Neither volcanic ashes nor flood, whirlwind nor earthquake—mere decay has here nullified men’s efforts for congregated life and work. The soil of the hill, porous and sandy, is of moderate fertility. Native oaks and chestnuts, slender birches and fragrant hemlocks, with undergrowths of coral-flowering laurel, clothe its slopes. Over its sandstone ledges brooks of soft water treble minor airs—before they go loitering among succulent grasses and spearmint and other thirsty brothers of the distant meadows.

Nearly two hundred years ago pioneers of a Roundhead, independent type—the type which led William of Orange across the Channel for preservation of that liberty which Englishmen for hundreds of years had spoken of as “antient”—such men broke this sod, till then untouched by axe or plough. They made clearings, and grouped their hand-hewn houses just where in cool mornings of summer they could see the mists roll up from their hill-locked pond to meet the rosy day; just where, when the sun sank behind the distant New York mountains, they could catch within their windows his last shaft of gold.
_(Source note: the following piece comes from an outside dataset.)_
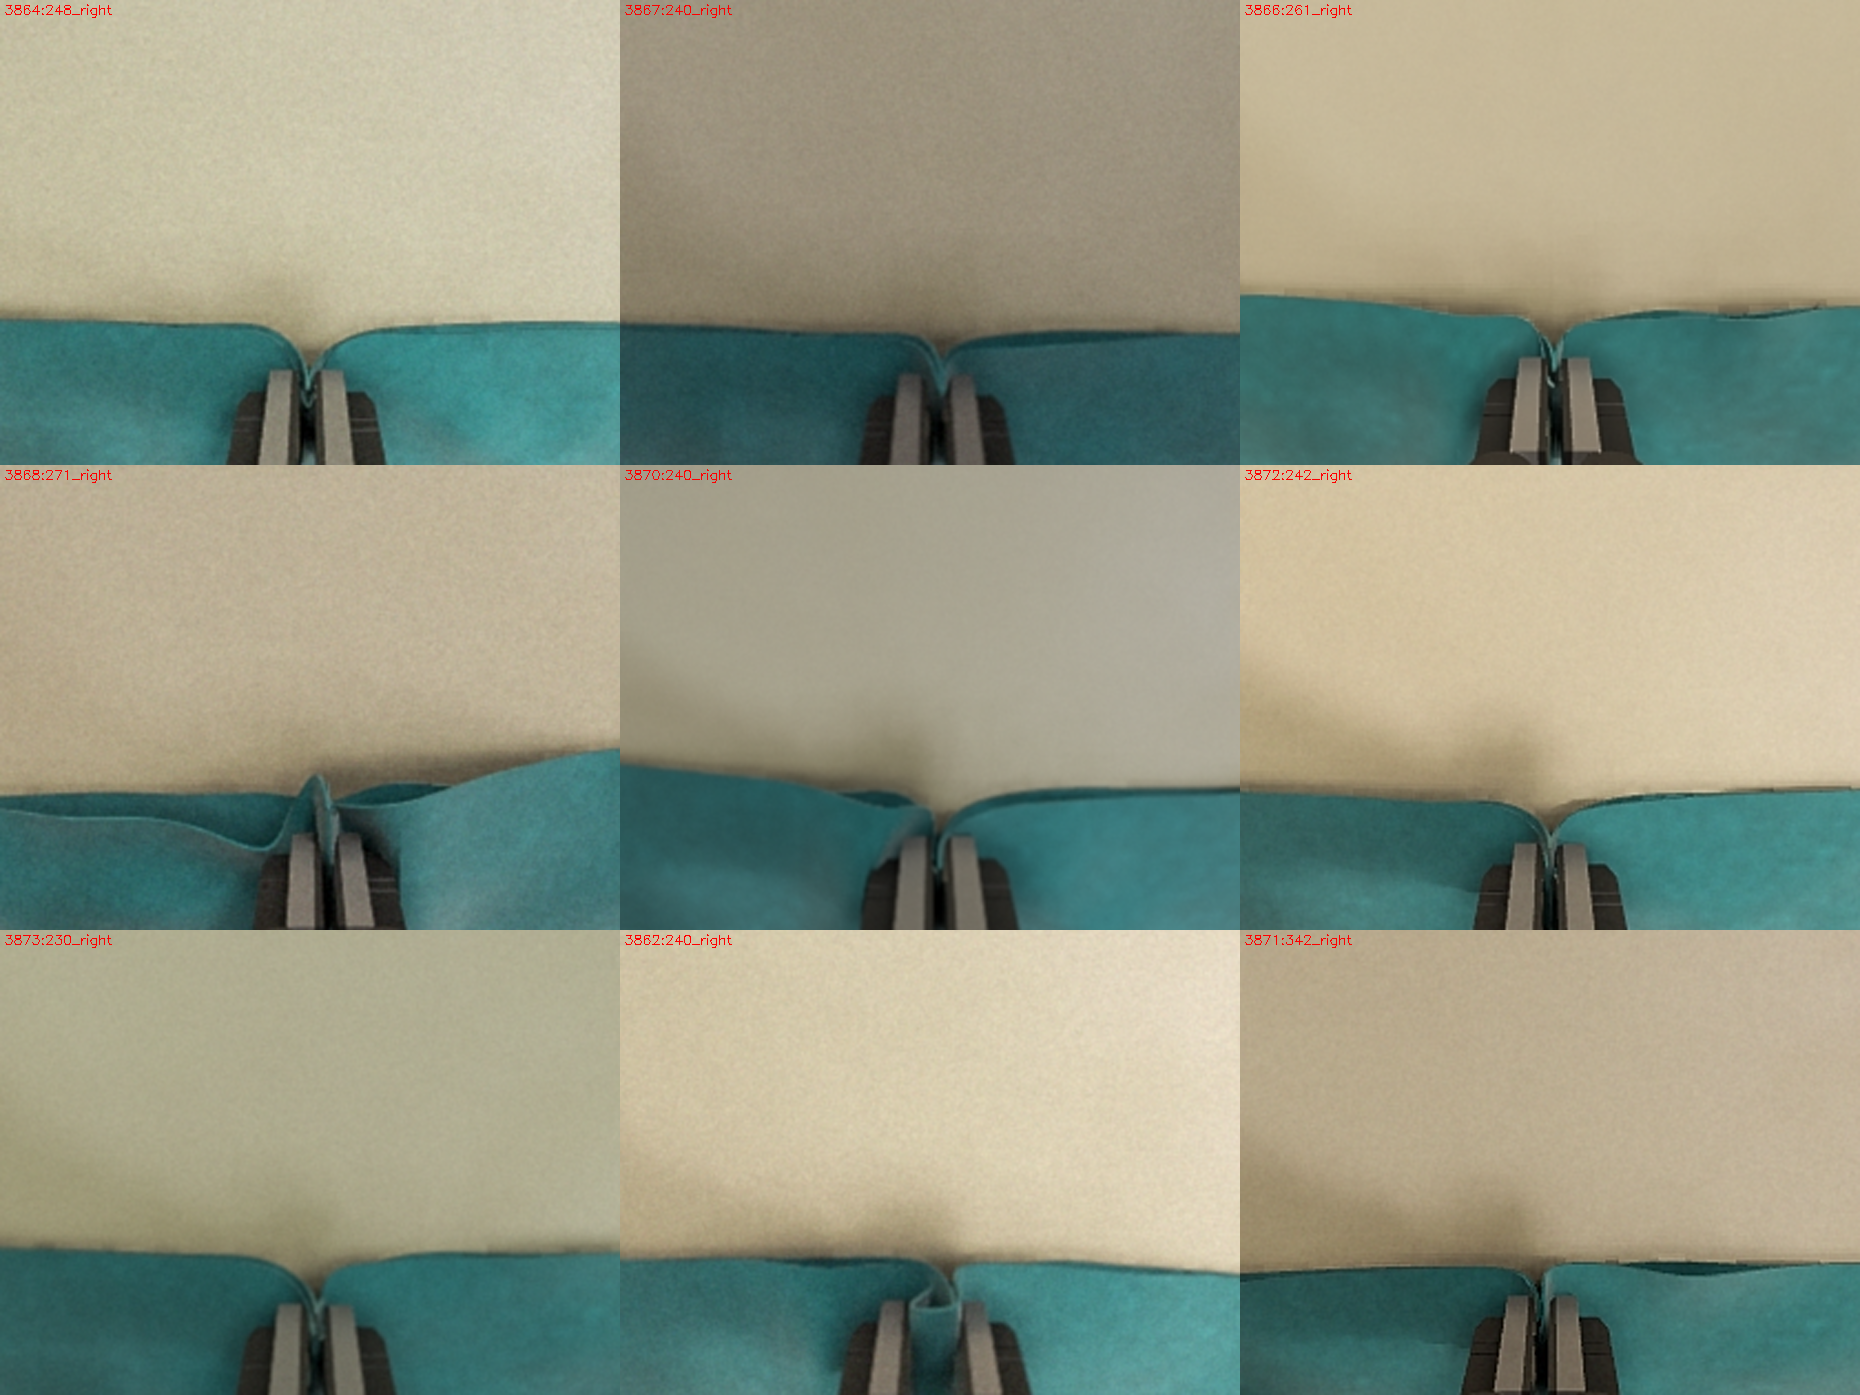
Here they laid their hearths and dwelt in primitive comfort. Their summers were unspeakably beautiful—and hard-working. Their autumns indescribably brilliant, hill-side and valley uniting to form a radiance God’s hand alone could hold. Their winters were of deep snows and cold winds and much cutting and burning of wood. The first voice of their virid spring came in the bird-calls of early March, when snow melted and sap mounted, and sugar maples ran syrup; when ploughs were sharpened, and steaming and patient oxen rested their sinews through the long, pious Sabbath.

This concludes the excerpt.